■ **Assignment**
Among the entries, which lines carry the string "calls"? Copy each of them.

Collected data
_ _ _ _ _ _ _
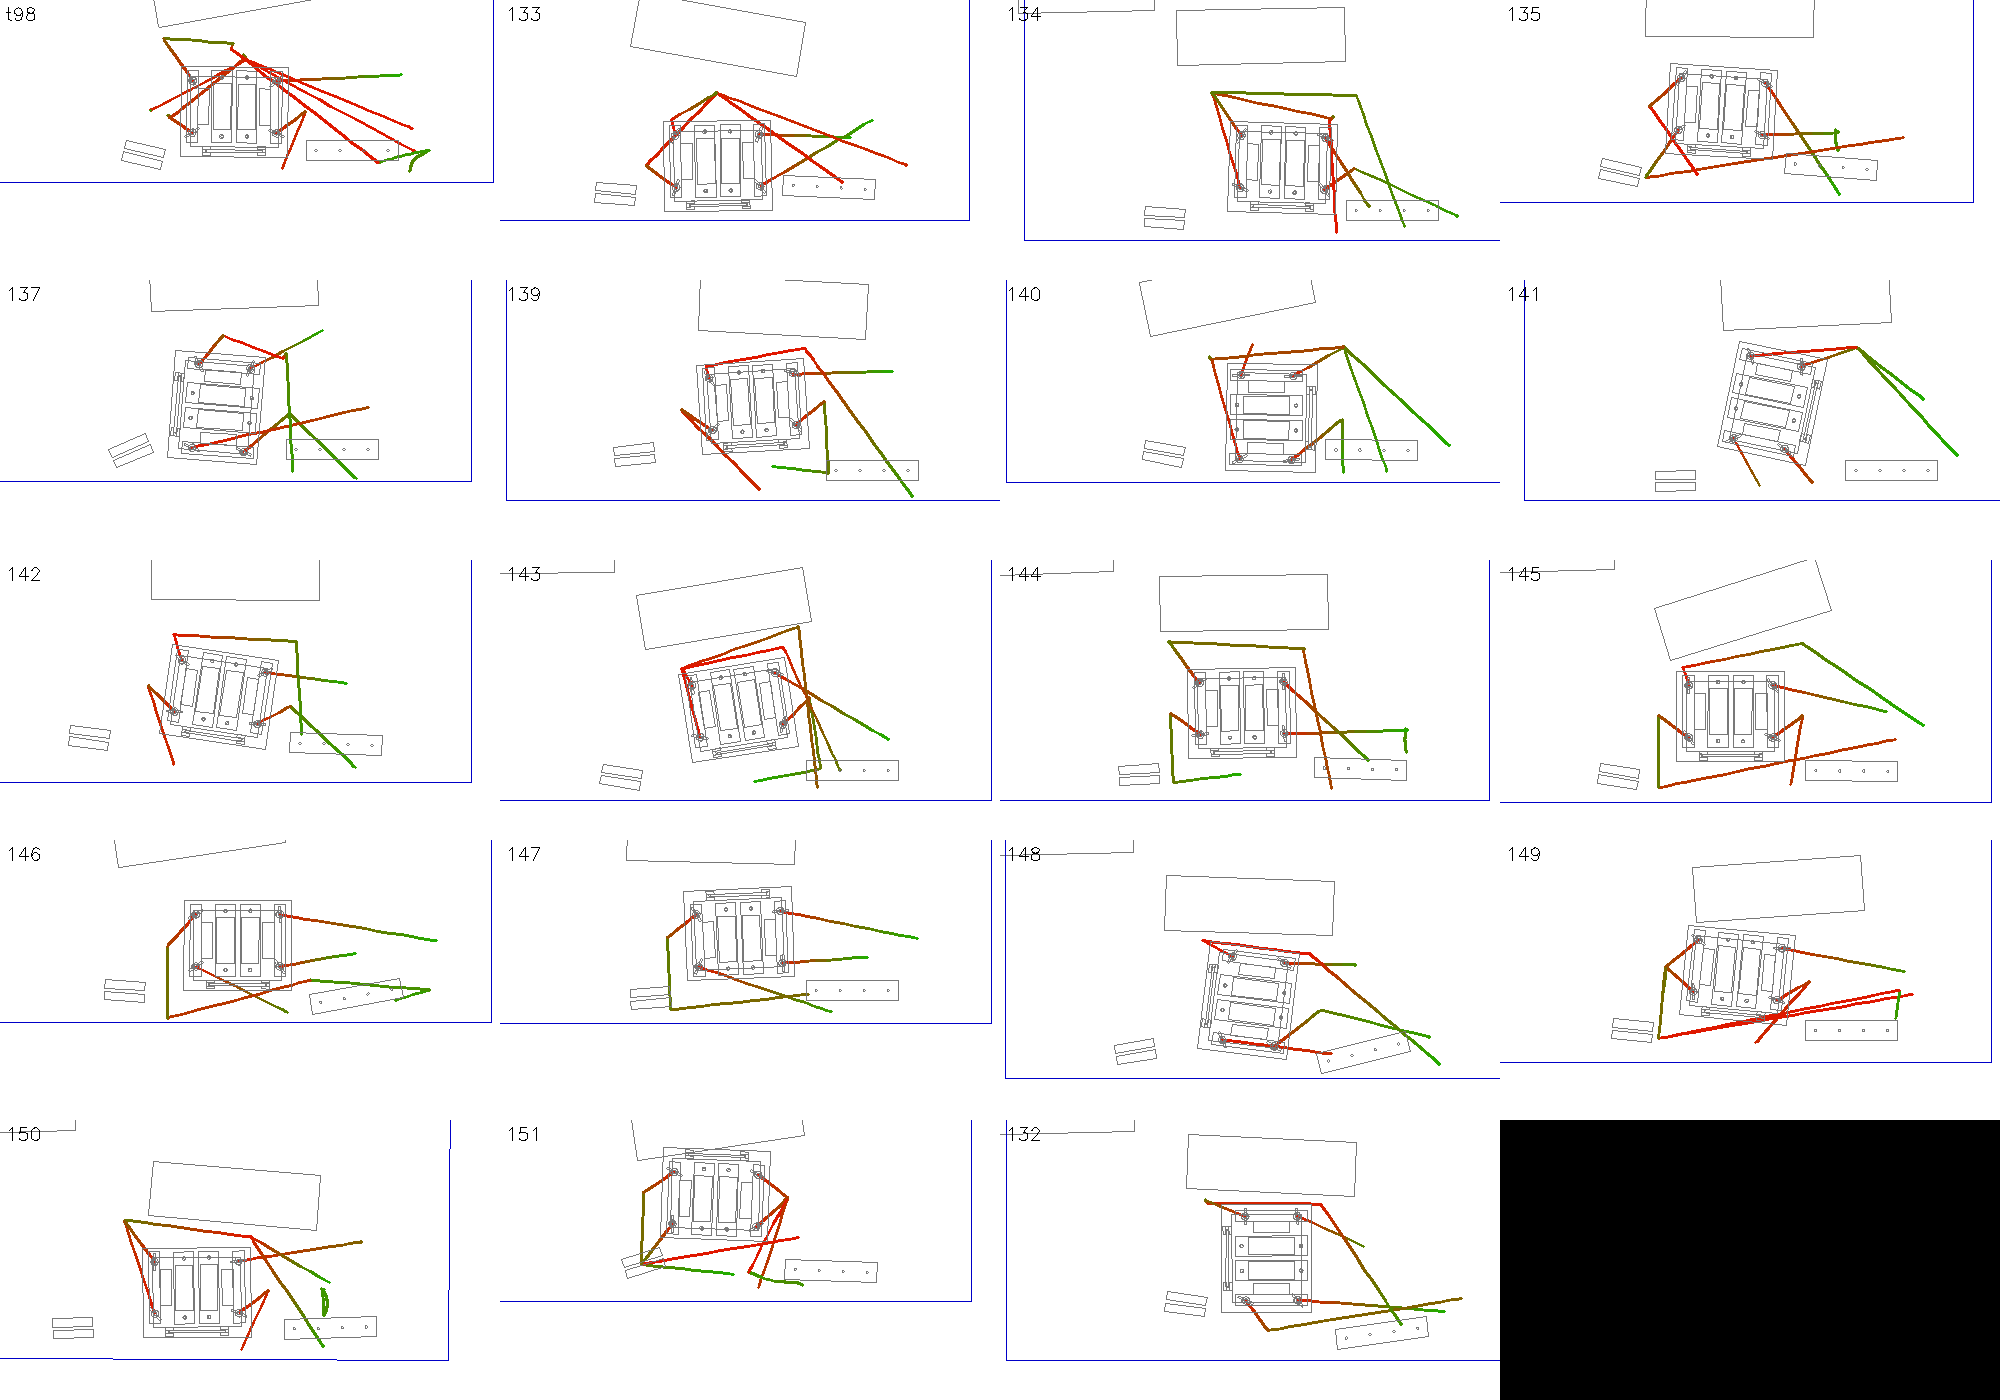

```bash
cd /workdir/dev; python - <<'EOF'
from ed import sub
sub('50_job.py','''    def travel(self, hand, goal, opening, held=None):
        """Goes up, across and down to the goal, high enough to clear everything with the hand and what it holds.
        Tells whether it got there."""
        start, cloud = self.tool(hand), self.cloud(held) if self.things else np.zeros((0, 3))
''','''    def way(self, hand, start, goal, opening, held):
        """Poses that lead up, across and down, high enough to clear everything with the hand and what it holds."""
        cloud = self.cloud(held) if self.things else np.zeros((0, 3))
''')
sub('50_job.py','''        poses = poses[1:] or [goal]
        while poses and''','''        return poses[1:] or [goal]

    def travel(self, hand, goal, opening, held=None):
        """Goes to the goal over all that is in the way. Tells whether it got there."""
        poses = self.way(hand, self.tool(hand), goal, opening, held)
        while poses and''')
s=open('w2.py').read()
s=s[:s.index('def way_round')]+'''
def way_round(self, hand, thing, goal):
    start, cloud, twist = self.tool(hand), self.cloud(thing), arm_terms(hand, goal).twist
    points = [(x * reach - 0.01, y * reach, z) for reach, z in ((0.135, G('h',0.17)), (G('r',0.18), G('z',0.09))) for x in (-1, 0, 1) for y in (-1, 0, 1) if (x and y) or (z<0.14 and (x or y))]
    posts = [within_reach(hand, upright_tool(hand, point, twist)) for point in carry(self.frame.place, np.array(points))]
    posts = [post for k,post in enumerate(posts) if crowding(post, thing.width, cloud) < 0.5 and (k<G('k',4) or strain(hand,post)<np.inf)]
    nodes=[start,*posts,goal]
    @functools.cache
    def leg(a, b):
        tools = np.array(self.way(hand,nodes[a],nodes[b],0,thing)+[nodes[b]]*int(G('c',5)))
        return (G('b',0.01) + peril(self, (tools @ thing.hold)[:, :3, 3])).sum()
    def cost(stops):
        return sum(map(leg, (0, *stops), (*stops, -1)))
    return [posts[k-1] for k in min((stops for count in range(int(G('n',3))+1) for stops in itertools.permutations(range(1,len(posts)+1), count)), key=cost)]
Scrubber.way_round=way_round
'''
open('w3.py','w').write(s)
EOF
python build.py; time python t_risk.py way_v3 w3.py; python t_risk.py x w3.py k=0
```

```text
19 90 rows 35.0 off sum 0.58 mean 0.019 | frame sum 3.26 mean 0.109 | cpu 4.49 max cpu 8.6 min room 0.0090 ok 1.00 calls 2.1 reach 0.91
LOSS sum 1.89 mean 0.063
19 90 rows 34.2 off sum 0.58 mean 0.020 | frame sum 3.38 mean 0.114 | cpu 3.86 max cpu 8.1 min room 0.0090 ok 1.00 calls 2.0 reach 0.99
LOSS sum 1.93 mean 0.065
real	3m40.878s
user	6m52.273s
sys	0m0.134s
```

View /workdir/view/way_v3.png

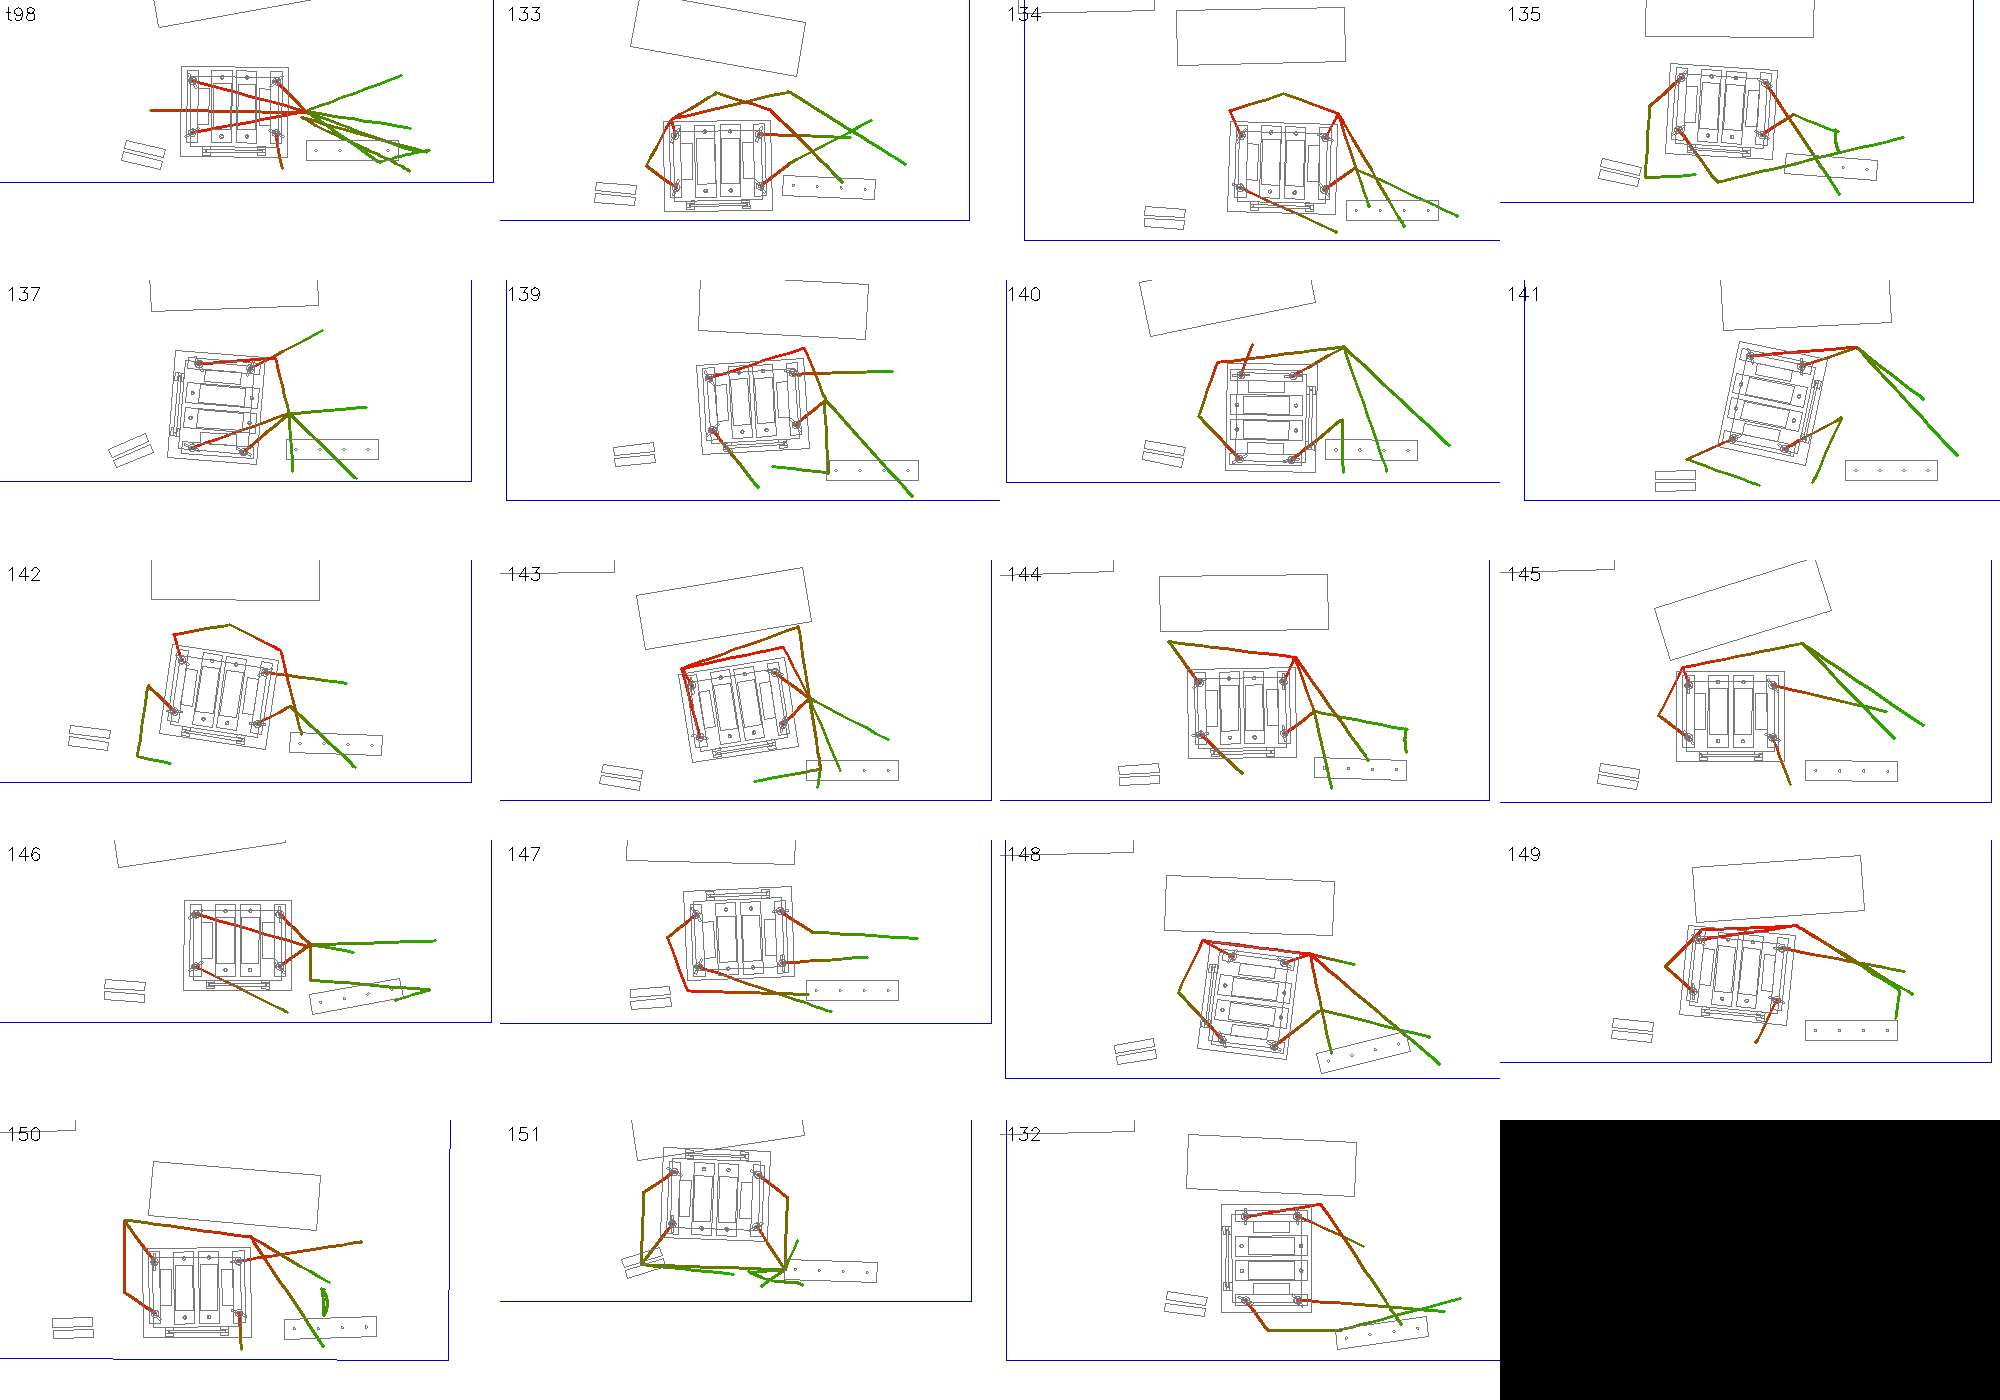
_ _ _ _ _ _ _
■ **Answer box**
19 90 rows 35.0 off sum 0.58 mean 0.019 | frame sum 3.26 mean 0.109 | cpu 4.49 max cpu 8.6 min room 0.0090 ok 1.00 calls 2.1 reach 0.91
19 90 rows 34.2 off sum 0.58 mean 0.020 | frame sum 3.38 mean 0.114 | cpu 3.86 max cpu 8.1 min room 0.0090 ok 1.00 calls 2.0 reach 0.99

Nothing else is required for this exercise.